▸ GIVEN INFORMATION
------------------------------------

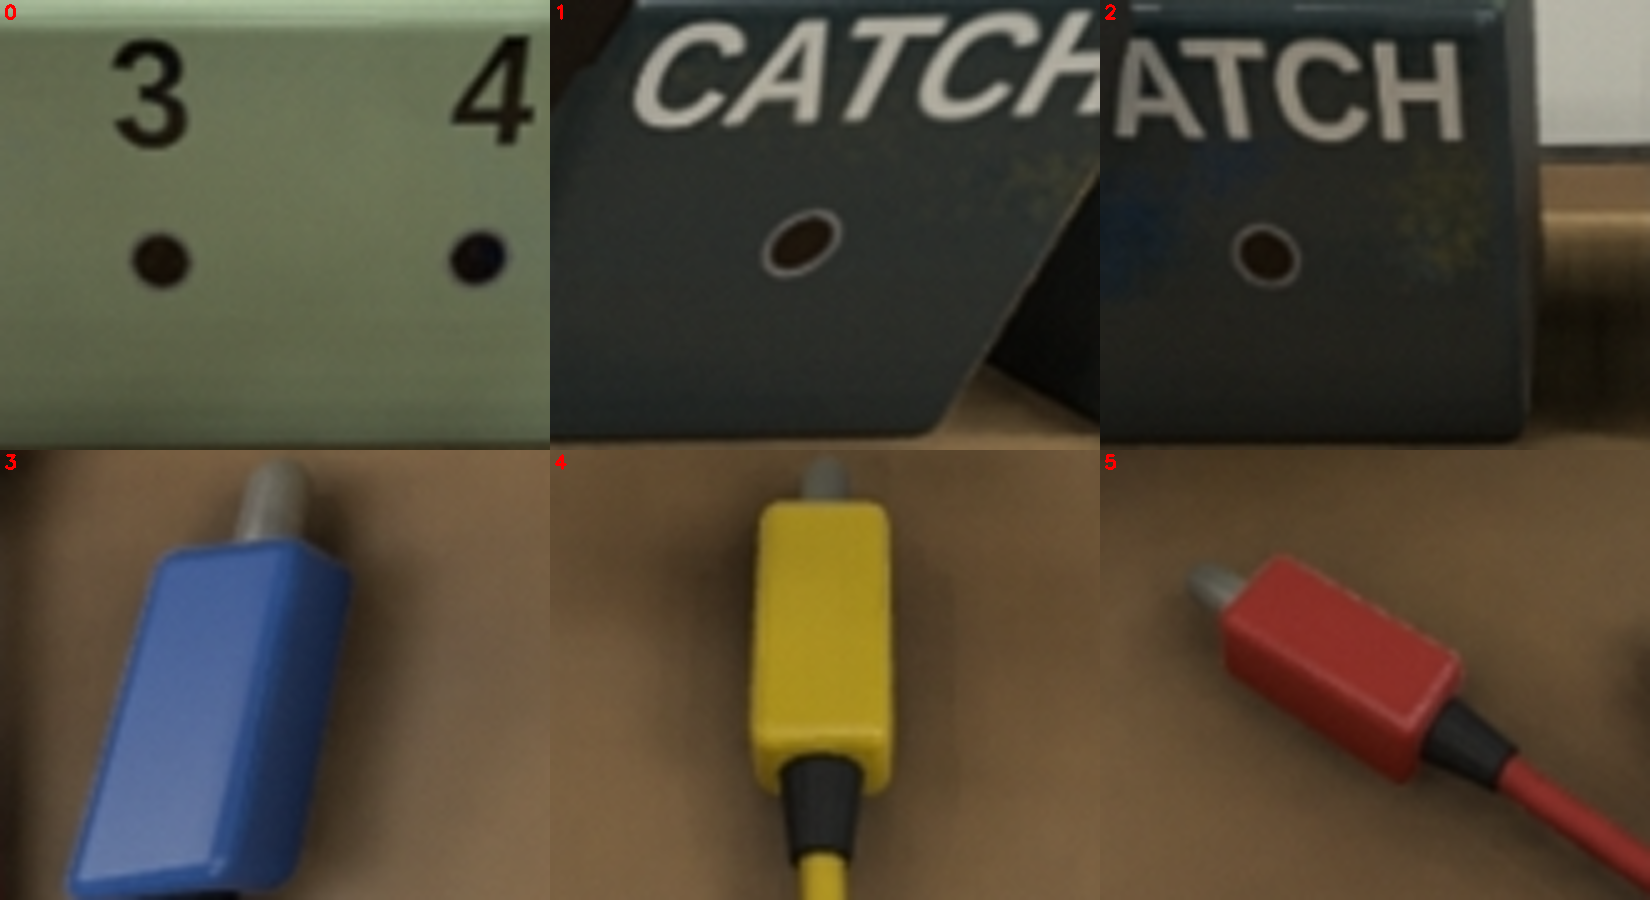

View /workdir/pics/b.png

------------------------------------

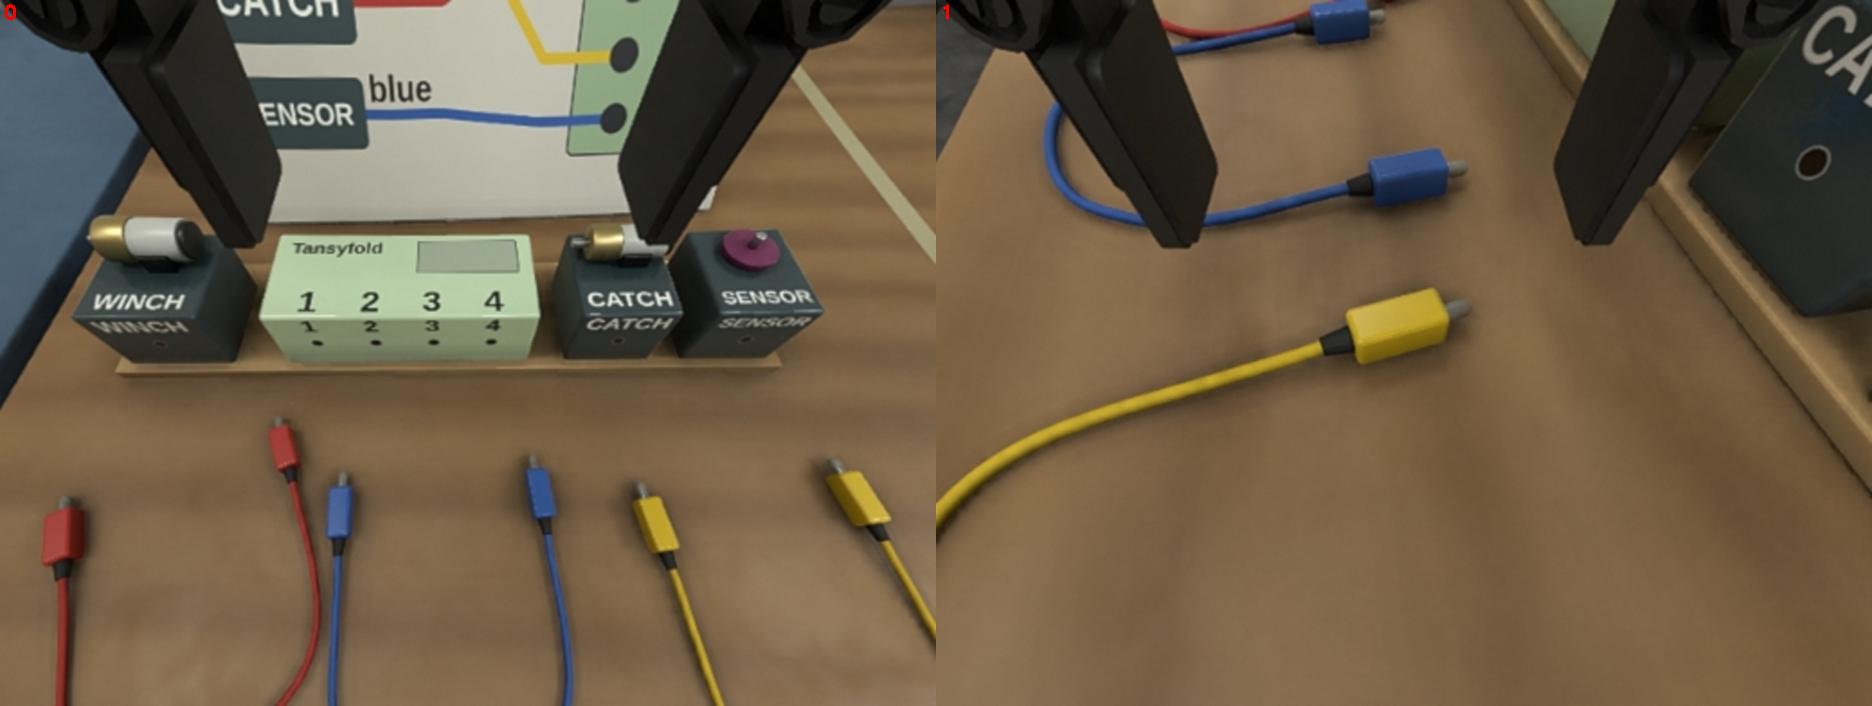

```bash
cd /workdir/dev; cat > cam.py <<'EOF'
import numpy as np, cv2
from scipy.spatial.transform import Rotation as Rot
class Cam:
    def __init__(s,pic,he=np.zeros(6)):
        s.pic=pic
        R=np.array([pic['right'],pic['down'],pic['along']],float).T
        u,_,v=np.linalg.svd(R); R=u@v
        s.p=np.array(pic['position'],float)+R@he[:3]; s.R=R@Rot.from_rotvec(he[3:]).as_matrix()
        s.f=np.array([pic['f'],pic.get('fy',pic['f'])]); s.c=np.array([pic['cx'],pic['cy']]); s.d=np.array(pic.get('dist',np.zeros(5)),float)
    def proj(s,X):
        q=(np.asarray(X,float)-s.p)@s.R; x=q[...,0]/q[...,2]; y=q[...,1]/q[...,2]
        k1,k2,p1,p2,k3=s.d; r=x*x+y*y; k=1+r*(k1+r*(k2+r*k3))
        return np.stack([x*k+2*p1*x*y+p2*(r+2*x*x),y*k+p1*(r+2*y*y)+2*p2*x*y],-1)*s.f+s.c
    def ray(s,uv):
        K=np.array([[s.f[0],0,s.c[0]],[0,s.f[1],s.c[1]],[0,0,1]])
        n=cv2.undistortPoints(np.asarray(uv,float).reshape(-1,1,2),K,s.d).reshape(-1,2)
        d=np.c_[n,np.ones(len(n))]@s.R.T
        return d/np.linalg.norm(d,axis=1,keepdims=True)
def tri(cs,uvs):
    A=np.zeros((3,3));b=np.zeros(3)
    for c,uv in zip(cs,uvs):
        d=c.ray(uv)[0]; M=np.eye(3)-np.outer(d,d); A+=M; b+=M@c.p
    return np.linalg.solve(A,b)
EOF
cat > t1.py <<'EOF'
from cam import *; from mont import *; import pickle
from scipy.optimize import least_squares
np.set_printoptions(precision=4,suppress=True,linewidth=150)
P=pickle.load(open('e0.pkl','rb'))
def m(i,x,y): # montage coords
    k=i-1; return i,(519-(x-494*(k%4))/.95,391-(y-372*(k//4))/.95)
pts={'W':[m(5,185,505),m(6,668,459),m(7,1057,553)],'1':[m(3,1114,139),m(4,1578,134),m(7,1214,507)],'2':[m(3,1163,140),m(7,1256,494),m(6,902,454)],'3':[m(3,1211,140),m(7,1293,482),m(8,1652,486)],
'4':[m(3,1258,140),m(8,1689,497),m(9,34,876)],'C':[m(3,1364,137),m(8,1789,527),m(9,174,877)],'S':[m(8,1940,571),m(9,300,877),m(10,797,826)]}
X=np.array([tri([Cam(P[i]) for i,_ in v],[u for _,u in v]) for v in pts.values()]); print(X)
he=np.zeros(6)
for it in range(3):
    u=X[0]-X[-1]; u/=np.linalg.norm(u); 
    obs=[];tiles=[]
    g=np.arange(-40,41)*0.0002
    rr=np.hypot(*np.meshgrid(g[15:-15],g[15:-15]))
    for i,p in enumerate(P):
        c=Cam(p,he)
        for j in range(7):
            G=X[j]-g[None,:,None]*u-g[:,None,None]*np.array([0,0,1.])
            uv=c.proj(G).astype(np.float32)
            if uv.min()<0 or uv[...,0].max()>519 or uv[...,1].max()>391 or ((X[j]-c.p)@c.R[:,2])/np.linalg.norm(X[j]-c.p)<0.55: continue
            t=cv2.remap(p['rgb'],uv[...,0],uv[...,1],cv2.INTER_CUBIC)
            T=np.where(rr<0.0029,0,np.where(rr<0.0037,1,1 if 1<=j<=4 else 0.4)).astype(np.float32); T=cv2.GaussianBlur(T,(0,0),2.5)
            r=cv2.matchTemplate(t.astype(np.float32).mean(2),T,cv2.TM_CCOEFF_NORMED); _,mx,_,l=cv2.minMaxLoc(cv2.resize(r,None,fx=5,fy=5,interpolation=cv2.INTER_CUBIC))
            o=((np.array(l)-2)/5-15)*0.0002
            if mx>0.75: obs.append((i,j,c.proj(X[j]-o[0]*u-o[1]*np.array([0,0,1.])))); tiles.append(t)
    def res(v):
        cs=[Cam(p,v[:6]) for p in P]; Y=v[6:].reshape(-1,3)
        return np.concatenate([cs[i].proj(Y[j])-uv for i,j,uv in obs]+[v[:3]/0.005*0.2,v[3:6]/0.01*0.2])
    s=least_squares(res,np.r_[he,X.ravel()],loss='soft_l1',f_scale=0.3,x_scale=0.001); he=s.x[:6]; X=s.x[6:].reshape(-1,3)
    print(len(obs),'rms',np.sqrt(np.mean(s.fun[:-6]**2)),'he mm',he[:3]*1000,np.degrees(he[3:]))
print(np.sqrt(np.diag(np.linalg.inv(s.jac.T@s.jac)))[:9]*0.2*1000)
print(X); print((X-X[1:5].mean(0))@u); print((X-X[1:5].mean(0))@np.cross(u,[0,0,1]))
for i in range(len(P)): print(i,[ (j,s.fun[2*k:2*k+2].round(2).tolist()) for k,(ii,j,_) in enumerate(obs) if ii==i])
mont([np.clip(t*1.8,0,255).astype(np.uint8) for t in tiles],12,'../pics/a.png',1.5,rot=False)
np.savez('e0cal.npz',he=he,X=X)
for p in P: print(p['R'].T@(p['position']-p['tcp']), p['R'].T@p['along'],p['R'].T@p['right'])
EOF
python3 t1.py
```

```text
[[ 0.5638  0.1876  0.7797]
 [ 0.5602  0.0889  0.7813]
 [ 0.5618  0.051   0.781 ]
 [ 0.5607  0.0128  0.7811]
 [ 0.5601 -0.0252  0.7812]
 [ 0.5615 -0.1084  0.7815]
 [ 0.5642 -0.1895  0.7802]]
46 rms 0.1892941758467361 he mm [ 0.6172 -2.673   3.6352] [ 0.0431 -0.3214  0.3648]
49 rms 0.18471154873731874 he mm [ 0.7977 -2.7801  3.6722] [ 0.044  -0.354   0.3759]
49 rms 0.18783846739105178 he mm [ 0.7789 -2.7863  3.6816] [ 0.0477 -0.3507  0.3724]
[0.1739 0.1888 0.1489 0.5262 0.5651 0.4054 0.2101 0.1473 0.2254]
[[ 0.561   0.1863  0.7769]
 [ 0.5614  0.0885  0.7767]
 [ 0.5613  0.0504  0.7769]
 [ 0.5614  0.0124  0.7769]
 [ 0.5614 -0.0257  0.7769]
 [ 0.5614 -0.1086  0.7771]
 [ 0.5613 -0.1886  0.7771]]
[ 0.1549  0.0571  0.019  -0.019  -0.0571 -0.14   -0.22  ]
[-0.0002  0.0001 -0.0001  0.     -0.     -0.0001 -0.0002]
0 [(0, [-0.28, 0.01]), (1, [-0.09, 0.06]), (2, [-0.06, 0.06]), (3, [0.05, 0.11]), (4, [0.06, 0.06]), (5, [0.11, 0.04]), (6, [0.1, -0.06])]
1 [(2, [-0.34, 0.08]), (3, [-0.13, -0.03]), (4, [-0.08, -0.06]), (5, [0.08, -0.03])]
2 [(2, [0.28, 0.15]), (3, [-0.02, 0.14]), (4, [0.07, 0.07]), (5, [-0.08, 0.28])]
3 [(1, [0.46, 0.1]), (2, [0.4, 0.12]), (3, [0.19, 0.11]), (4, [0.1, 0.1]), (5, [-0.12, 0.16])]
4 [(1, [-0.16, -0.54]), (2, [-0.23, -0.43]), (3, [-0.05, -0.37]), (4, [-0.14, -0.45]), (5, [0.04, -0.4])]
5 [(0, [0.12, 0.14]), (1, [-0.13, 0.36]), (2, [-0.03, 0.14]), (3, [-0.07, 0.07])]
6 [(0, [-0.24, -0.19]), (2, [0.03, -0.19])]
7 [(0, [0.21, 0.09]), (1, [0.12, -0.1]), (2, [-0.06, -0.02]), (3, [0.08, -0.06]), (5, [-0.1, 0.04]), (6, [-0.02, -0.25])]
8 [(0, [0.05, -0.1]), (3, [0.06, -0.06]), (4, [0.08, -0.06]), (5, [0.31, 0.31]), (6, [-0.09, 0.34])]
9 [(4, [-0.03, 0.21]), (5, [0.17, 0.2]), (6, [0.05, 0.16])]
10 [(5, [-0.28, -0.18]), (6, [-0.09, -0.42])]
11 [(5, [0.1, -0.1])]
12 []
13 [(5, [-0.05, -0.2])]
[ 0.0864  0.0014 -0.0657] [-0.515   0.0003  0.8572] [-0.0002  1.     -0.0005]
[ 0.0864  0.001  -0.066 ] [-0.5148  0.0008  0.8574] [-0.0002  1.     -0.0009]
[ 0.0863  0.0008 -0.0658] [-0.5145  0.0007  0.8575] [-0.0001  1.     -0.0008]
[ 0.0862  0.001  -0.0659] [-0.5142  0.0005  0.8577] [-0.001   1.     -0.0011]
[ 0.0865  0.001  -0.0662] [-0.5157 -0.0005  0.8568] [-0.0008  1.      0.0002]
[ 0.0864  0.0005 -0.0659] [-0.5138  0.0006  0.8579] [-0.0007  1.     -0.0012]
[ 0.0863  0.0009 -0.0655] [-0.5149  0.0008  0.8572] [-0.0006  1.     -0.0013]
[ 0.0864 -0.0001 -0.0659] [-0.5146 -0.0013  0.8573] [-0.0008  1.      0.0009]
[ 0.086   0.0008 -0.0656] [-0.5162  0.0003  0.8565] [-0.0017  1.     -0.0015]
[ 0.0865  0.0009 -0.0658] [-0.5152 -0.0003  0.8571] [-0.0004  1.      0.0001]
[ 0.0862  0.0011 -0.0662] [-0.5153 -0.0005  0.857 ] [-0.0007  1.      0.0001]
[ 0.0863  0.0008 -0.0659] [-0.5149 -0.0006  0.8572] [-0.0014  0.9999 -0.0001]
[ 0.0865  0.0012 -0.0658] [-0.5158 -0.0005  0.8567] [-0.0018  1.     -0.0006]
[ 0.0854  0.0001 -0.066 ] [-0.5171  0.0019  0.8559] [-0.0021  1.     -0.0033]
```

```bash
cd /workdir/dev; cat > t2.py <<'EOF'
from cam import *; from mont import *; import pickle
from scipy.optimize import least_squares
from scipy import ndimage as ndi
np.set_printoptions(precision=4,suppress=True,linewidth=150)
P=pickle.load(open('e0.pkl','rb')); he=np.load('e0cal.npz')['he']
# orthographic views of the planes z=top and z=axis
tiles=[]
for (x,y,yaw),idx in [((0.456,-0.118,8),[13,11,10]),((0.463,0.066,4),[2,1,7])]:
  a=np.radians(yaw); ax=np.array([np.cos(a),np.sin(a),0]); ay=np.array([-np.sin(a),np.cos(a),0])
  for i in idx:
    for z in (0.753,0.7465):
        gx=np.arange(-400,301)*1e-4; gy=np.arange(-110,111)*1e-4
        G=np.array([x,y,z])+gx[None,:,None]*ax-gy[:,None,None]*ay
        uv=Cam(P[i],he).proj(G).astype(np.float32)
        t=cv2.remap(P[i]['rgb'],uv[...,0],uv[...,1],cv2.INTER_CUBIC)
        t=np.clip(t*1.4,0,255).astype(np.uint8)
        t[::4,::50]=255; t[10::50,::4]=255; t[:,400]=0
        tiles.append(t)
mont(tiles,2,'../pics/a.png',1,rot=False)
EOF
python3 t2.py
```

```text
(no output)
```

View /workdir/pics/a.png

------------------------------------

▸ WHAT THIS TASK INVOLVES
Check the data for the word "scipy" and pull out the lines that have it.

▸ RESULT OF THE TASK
from scipy.spatial.transform import Rotation as Rot
from scipy.optimize import least_squares
from scipy.optimize import least_squares
from scipy import ndimage as ndi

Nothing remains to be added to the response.